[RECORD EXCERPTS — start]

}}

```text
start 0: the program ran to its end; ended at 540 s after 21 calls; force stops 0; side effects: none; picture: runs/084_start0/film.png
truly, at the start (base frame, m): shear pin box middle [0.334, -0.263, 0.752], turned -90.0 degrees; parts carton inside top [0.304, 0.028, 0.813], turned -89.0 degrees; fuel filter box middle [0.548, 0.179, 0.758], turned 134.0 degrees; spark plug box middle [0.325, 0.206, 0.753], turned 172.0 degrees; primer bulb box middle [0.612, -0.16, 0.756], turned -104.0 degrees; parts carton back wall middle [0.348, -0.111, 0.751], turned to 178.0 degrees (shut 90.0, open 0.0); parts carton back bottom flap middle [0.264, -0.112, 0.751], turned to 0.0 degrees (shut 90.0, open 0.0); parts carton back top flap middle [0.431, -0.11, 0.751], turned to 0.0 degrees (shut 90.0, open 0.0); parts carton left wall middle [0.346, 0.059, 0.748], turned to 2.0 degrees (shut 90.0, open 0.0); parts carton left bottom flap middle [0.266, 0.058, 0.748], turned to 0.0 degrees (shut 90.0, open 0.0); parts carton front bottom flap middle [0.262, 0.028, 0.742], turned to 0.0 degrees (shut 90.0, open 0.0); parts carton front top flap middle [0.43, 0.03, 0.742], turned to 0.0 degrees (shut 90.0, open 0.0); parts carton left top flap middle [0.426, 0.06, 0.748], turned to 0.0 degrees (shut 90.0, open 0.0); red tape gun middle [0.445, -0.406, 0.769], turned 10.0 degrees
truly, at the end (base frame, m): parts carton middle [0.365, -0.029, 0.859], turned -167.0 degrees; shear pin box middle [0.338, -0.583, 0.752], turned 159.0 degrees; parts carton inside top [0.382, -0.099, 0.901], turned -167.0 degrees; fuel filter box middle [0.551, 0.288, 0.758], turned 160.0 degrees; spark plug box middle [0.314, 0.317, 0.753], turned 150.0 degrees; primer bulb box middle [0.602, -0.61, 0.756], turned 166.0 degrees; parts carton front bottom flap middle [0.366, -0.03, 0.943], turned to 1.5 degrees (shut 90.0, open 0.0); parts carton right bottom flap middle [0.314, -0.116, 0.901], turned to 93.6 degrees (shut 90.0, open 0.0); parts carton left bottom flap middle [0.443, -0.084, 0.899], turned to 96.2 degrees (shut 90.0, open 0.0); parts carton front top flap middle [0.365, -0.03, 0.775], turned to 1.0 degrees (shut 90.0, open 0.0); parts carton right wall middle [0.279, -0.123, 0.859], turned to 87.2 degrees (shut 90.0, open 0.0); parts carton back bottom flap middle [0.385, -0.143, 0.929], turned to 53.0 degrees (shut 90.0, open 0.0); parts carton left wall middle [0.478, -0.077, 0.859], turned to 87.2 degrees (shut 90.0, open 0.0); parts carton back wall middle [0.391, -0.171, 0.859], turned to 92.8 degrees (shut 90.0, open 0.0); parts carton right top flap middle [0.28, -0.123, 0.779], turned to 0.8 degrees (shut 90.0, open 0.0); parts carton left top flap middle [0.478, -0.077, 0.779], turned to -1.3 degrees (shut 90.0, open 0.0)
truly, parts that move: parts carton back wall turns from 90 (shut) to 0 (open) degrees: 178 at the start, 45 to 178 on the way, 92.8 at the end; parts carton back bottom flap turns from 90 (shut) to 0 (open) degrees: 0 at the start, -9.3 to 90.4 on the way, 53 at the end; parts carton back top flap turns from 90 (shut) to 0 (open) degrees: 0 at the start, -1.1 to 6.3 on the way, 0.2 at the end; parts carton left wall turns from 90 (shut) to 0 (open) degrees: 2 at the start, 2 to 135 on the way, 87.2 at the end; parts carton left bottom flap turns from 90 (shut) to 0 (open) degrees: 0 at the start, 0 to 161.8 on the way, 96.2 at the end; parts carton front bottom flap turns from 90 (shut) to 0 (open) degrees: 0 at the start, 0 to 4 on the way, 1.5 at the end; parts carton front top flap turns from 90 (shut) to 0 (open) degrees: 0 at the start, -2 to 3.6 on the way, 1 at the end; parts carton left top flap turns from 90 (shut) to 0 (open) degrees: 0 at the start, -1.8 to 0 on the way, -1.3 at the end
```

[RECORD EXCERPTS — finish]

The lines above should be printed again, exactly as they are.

}}

```text
start 0: the program ran to its end; ended at 540 s after 21 calls; force stops 0; side effects: none; picture: runs/084_start0/film.png
truly, at the start (base frame, m): shear pin box middle [0.334, -0.263, 0.752], turned -90.0 degrees; parts carton inside top [0.304, 0.028, 0.813], turned -89.0 degrees; fuel filter box middle [0.548, 0.179, 0.758], turned 134.0 degrees; spark plug box middle [0.325, 0.206, 0.753], turned 172.0 degrees; primer bulb box middle [0.612, -0.16, 0.756], turned -104.0 degrees; parts carton back wall middle [0.348, -0.111, 0.751], turned to 178.0 degrees (shut 90.0, open 0.0); parts carton back bottom flap middle [0.264, -0.112, 0.751], turned to 0.0 degrees (shut 90.0, open 0.0); parts carton back top flap middle [0.431, -0.11, 0.751], turned to 0.0 degrees (shut 90.0, open 0.0); parts carton left wall middle [0.346, 0.059, 0.748], turned to 2.0 degrees (shut 90.0, open 0.0); parts carton left bottom flap middle [0.266, 0.058, 0.748], turned to 0.0 degrees (shut 90.0, open 0.0); parts carton front bottom flap middle [0.262, 0.028, 0.742], turned to 0.0 degrees (shut 90.0, open 0.0); parts carton front top flap middle [0.43, 0.03, 0.742], turned to 0.0 degrees (shut 90.0, open 0.0); parts carton left top flap middle [0.426, 0.06, 0.748], turned to 0.0 degrees (shut 90.0, open 0.0); red tape gun middle [0.445, -0.406, 0.769], turned 10.0 degrees
truly, at the end (base frame, m): parts carton middle [0.365, -0.029, 0.859], turned -167.0 degrees; shear pin box middle [0.338, -0.583, 0.752], turned 159.0 degrees; parts carton inside top [0.382, -0.099, 0.901], turned -167.0 degrees; fuel filter box middle [0.551, 0.288, 0.758], turned 160.0 degrees; spark plug box middle [0.314, 0.317, 0.753], turned 150.0 degrees; primer bulb box middle [0.602, -0.61, 0.756], turned 166.0 degrees; parts carton front bottom flap middle [0.366, -0.03, 0.943], turned to 1.5 degrees (shut 90.0, open 0.0); parts carton right bottom flap middle [0.314, -0.116, 0.901], turned to 93.6 degrees (shut 90.0, open 0.0); parts carton left bottom flap middle [0.443, -0.084, 0.899], turned to 96.2 degrees (shut 90.0, open 0.0); parts carton front top flap middle [0.365, -0.03, 0.775], turned to 1.0 degrees (shut 90.0, open 0.0); parts carton right wall middle [0.279, -0.123, 0.859], turned to 87.2 degrees (shut 90.0, open 0.0); parts carton back bottom flap middle [0.385, -0.143, 0.929], turned to 53.0 degrees (shut 90.0, open 0.0); parts carton left wall middle [0.478, -0.077, 0.859], turned to 87.2 degrees (shut 90.0, open 0.0); parts carton back wall middle [0.391, -0.171, 0.859], turned to 92.8 degrees (shut 90.0, open 0.0); parts carton right top flap middle [0.28, -0.123, 0.779], turned to 0.8 degrees (shut 90.0, open 0.0); parts carton left top flap middle [0.478, -0.077, 0.779], turned to -1.3 degrees (shut 90.0, open 0.0)
truly, parts that move: parts carton back wall turns from 90 (shut) to 0 (open) degrees: 178 at the start, 45 to 178 on the way, 92.8 at the end; parts carton back bottom flap turns from 90 (shut) to 0 (open) degrees: 0 at the start, -9.3 to 90.4 on the way, 53 at the end; parts carton back top flap turns from 90 (shut) to 0 (open) degrees: 0 at the start, -1.1 to 6.3 on the way, 0.2 at the end; parts carton left wall turns from 90 (shut) to 0 (open) degrees: 2 at the start, 2 to 135 on the way, 87.2 at the end; parts carton left bottom flap turns from 90 (shut) to 0 (open) degrees: 0 at the start, 0 to 161.8 on the way, 96.2 at the end; parts carton front bottom flap turns from 90 (shut) to 0 (open) degrees: 0 at the start, 0 to 4 on the way, 1.5 at the end; parts carton front top flap turns from 90 (shut) to 0 (open) degrees: 0 at the start, -2 to 3.6 on the way, 1 at the end; parts carton left top flap turns from 90 (shut) to 0 (open) degrees: 0 at the start, -1.8 to 0 on the way, -1.3 at the end
```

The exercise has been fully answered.